US medical device manufacturer Medtronic has agreed to buy Ireland-based competitor Covidien for $US42.9 billion ($A46.42 billion) in cash and stock.
THE combined company will have its executive offices in Dublin, where it could benefit from Ireland’s lower corporate tax rates. But the merged company would continue to operate in Minneapolis, where Medtronic employs more than 8,000, the companies said in a statement.

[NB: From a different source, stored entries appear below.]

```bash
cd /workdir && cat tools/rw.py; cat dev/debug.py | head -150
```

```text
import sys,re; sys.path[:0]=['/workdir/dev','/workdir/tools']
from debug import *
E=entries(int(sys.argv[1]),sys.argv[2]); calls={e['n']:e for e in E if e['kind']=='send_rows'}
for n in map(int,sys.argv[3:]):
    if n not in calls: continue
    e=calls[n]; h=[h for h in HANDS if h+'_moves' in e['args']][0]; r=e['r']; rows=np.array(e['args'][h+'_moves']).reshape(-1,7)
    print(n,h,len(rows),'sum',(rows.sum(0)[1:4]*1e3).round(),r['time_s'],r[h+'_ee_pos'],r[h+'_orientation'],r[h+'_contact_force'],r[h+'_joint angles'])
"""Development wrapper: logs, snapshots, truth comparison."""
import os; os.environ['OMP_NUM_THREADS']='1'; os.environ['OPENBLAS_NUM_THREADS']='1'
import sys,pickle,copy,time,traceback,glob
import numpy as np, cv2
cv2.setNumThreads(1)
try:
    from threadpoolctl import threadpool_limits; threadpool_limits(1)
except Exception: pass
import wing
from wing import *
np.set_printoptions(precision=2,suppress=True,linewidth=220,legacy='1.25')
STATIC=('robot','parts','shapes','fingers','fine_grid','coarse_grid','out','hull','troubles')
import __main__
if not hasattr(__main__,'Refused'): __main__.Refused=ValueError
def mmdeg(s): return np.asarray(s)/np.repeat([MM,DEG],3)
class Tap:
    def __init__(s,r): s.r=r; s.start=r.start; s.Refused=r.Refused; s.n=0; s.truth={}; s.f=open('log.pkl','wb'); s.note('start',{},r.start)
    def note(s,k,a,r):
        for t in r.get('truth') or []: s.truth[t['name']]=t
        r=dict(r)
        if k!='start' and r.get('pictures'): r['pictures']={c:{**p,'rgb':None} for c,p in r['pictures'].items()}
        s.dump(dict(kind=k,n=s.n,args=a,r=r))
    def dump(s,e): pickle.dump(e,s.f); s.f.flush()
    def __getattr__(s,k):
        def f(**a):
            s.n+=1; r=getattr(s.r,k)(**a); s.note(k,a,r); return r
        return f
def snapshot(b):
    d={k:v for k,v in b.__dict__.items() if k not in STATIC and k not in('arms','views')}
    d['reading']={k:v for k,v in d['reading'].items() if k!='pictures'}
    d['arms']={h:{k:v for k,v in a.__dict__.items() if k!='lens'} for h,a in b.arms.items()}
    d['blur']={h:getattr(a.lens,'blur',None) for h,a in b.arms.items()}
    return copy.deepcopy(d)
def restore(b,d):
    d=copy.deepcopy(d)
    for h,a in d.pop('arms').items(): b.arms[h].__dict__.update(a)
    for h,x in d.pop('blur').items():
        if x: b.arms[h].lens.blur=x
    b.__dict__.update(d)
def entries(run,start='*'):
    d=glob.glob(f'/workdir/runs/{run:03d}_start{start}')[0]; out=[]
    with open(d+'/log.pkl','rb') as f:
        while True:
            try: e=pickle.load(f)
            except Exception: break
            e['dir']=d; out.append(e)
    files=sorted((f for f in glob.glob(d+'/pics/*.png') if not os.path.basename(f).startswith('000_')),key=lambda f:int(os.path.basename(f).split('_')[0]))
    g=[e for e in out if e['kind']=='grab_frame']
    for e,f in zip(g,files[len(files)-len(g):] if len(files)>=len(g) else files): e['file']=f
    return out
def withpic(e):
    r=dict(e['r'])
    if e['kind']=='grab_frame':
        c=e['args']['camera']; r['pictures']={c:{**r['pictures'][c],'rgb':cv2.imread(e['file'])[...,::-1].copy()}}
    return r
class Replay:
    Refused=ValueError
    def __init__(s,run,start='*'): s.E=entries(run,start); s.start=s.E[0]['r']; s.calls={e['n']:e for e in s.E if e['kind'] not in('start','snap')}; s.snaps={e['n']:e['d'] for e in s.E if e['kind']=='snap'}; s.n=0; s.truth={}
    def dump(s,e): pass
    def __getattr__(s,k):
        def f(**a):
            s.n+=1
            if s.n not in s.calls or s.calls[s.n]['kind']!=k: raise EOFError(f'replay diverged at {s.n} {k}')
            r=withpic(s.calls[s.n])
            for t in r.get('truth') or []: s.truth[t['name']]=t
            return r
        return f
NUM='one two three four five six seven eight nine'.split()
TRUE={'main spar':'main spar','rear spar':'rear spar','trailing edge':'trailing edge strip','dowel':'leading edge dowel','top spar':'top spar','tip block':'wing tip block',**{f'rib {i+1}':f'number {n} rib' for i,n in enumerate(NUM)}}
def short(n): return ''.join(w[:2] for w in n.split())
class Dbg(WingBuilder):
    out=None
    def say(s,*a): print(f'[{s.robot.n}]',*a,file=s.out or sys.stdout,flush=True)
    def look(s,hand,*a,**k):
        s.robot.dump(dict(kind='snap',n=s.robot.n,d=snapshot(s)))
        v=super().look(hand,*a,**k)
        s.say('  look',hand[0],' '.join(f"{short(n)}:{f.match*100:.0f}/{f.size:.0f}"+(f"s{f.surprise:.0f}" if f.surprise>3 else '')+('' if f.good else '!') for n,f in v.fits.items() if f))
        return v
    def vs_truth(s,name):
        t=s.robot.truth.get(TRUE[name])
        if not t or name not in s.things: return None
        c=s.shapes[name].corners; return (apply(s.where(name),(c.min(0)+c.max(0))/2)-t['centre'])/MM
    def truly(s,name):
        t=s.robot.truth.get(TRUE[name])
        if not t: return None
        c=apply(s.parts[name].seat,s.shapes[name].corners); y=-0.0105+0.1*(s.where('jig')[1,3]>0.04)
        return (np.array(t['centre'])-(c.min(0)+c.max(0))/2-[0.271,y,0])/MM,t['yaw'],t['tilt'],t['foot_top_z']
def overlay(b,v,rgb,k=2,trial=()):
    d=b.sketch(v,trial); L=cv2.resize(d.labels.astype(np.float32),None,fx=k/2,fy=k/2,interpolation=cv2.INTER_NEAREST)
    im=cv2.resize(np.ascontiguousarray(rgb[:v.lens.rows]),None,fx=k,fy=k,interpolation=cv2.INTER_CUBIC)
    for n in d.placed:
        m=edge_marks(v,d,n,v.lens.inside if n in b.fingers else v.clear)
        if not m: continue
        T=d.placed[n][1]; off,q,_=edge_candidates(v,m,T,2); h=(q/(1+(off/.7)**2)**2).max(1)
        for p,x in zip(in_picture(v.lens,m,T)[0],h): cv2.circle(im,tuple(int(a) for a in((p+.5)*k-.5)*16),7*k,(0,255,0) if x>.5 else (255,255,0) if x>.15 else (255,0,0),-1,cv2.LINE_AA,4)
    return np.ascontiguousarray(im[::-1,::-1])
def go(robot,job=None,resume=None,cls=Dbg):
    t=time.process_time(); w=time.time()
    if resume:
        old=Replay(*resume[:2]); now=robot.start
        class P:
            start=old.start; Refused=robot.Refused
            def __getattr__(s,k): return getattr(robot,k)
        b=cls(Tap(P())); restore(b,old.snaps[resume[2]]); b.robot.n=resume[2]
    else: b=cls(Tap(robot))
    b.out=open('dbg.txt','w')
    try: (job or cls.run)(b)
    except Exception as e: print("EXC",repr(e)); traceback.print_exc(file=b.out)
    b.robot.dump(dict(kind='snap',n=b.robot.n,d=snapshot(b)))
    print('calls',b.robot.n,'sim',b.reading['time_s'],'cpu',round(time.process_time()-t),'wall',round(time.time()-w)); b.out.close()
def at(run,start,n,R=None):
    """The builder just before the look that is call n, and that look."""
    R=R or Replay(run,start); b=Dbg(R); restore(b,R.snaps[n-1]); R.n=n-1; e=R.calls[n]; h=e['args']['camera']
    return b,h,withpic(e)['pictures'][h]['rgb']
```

Medtronic is paying a 29 per cent premium on Covidien’s stock price as of Friday. The deal is the latest in a series of acquisitions by medical-device manufacturers. The companies are seeking to expand their offerings and contain costs in response to price curbs forced by the nation’s new health care law. In April, Zimmer Holdings, an orthopedic device maker, announced that it was buying Biomet in a $US13 billion deal. Medtronic makes pacemakers and insulin pumps, among other products. Covidien specialises in surgical equipment. As a result of savings from the deal, Medtronic said it would spend an additional $US10 billion over the next decade in investments, acquisitions and research and development in the United States. “The medical technology industry is critical to the US economy, and we will continue to invest and innovate and create well-paying jobs,” Omar Ishrak, Medtronic’s CEO, said in a statement. Efforts by domestic companies to use mergers to reincorporate overseas for tax reasons have raised concern among some US lawmakers. Ireland taxes corporate income at 12.5 per cent, compared with a top marginal rate of 39.6 per cent in the United States, according to the tax advisory firm KPMG. Drug-maker Pfizer recently tried unsuccessfully to acquire UK-based Astra-Zeneca. The banana-seller Chiquita agreed to buy an Irish firm, Fyffes, in March.